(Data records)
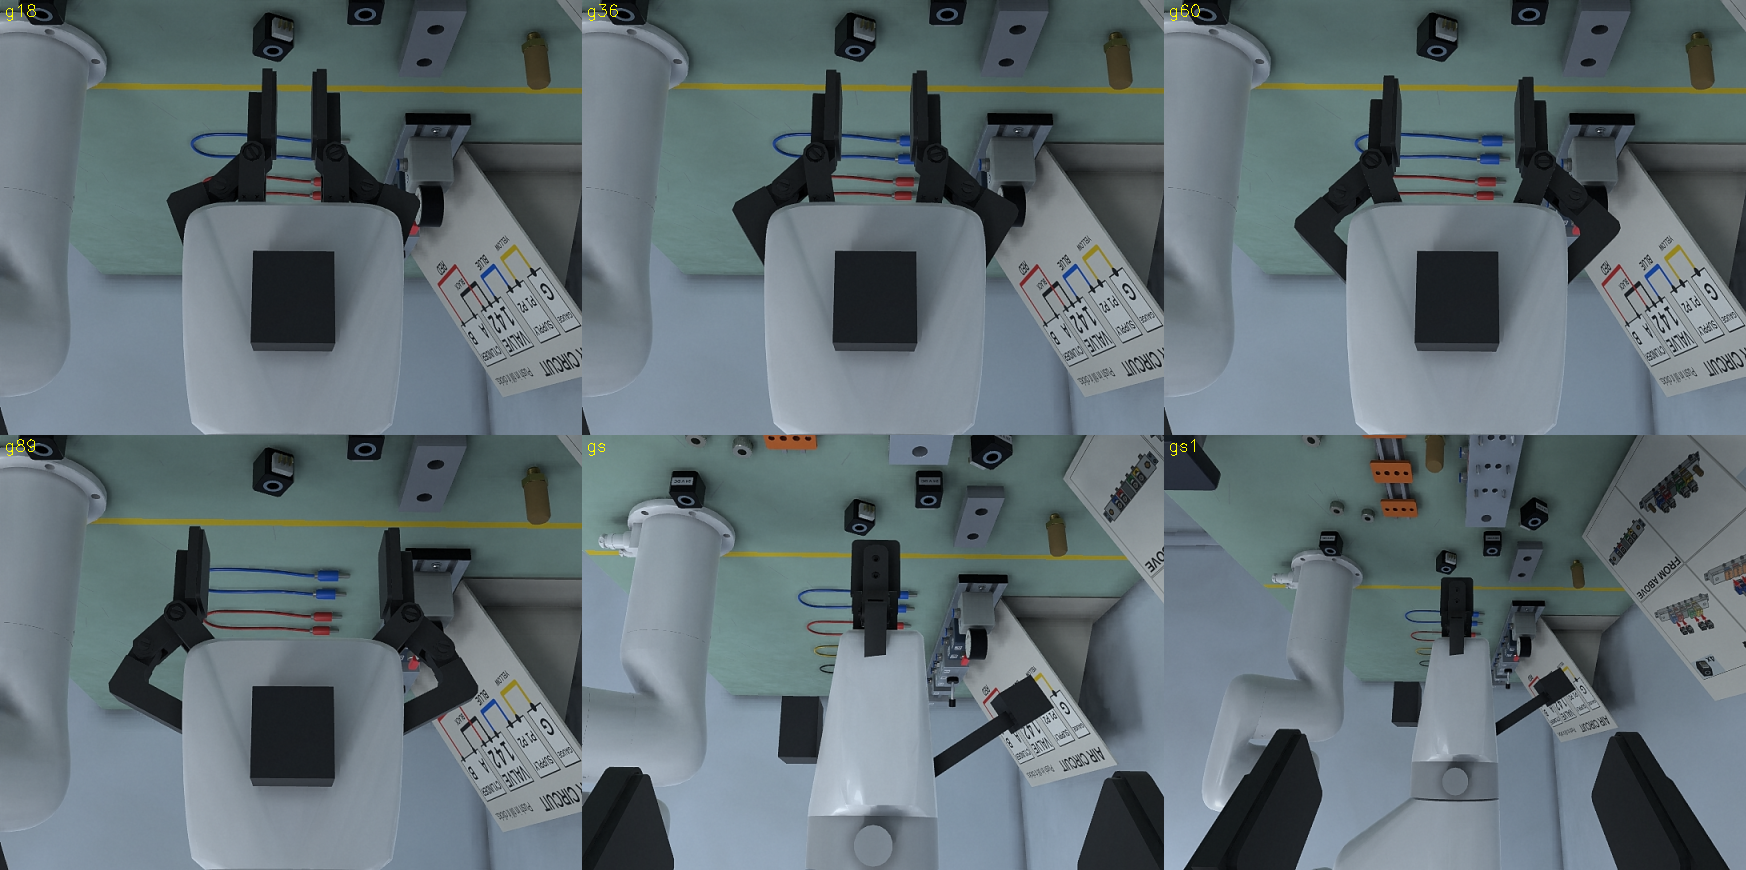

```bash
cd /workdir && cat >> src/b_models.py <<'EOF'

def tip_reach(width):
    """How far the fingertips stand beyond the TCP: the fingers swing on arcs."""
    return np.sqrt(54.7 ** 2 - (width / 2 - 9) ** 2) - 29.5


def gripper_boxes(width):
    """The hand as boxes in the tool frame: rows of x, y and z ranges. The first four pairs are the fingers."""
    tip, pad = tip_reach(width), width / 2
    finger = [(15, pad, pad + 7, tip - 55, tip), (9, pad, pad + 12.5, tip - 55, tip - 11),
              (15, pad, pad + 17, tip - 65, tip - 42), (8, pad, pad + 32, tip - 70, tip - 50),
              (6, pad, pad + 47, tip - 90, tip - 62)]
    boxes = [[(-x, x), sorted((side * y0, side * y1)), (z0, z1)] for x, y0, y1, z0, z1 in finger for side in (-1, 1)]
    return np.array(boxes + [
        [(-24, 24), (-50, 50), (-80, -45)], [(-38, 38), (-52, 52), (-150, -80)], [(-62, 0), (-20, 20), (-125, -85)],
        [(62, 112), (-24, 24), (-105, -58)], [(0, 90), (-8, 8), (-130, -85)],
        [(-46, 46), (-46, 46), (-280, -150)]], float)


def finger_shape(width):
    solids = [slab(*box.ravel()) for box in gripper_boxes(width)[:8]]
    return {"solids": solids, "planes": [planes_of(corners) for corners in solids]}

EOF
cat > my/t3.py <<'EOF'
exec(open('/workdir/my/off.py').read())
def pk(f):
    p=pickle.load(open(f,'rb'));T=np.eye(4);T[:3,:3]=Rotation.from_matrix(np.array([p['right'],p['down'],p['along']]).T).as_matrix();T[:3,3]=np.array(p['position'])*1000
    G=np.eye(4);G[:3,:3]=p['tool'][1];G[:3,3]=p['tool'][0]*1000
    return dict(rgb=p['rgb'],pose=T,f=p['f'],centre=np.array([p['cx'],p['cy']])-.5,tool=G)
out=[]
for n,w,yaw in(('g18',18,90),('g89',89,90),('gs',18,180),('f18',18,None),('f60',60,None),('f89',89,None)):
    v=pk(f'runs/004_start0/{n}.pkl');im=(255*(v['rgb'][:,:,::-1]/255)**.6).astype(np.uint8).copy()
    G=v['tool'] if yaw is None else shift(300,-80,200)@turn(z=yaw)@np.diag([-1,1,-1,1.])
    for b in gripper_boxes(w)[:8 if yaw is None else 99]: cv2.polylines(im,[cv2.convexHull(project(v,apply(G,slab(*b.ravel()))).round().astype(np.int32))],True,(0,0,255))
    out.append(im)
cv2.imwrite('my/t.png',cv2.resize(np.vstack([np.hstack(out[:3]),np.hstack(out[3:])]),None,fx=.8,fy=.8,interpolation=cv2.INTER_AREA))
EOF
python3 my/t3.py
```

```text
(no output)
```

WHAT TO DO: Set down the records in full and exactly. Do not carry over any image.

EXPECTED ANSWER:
```bash
cd /workdir && cat >> src/b_models.py <<'EOF'

def tip_reach(width):
    """How far the fingertips stand beyond the TCP: the fingers swing on arcs."""
    return np.sqrt(54.7 ** 2 - (width / 2 - 9) ** 2) - 29.5


def gripper_boxes(width):
    """The hand as boxes in the tool frame: rows of x, y and z ranges. The first four pairs are the fingers."""
    tip, pad = tip_reach(width), width / 2
    finger = [(15, pad, pad + 7, tip - 55, tip), (9, pad, pad + 12.5, tip - 55, tip - 11),
              (15, pad, pad + 17, tip - 65, tip - 42), (8, pad, pad + 32, tip - 70, tip - 50),
              (6, pad, pad + 47, tip - 90, tip - 62)]
    boxes = [[(-x, x), sorted((side * y0, side * y1)), (z0, z1)] for x, y0, y1, z0, z1 in finger for side in (-1, 1)]
    return np.array(boxes + [
        [(-24, 24), (-50, 50), (-80, -45)], [(-38, 38), (-52, 52), (-150, -80)], [(-62, 0), (-20, 20), (-125, -85)],
        [(62, 112), (-24, 24), (-105, -58)], [(0, 90), (-8, 8), (-130, -85)],
        [(-46, 46), (-46, 46), (-280, -150)]], float)


def finger_shape(width):
    solids = [slab(*box.ravel()) for box in gripper_boxes(width)[:8]]
    return {"solids": solids, "planes": [planes_of(corners) for corners in solids]}

EOF
cat > my/t3.py <<'EOF'
exec(open('/workdir/my/off.py').read())
def pk(f):
    p=pickle.load(open(f,'rb'));T=np.eye(4);T[:3,:3]=Rotation.from_matrix(np.array([p['right'],p['down'],p['along']]).T).as_matrix();T[:3,3]=np.array(p['position'])*1000
    G=np.eye(4);G[:3,:3]=p['tool'][1];G[:3,3]=p['tool'][0]*1000
    return dict(rgb=p['rgb'],pose=T,f=p['f'],centre=np.array([p['cx'],p['cy']])-.5,tool=G)
out=[]
for n,w,yaw in(('g18',18,90),('g89',89,90),('gs',18,180),('f18',18,None),('f60',60,None),('f89',89,None)):
    v=pk(f'runs/004_start0/{n}.pkl');im=(255*(v['rgb'][:,:,::-1]/255)**.6).astype(np.uint8).copy()
    G=v['tool'] if yaw is None else shift(300,-80,200)@turn(z=yaw)@np.diag([-1,1,-1,1.])
    for b in gripper_boxes(w)[:8 if yaw is None else 99]: cv2.polylines(im,[cv2.convexHull(project(v,apply(G,slab(*b.ravel()))).round().astype(np.int32))],True,(0,0,255))
    out.append(im)
cv2.imwrite('my/t.png',cv2.resize(np.vstack([np.hstack(out[:3]),np.hstack(out[3:])]),None,fx=.8,fy=.8,interpolation=cv2.INTER_AREA))
EOF
python3 my/t3.py
```

```text
(no output)
```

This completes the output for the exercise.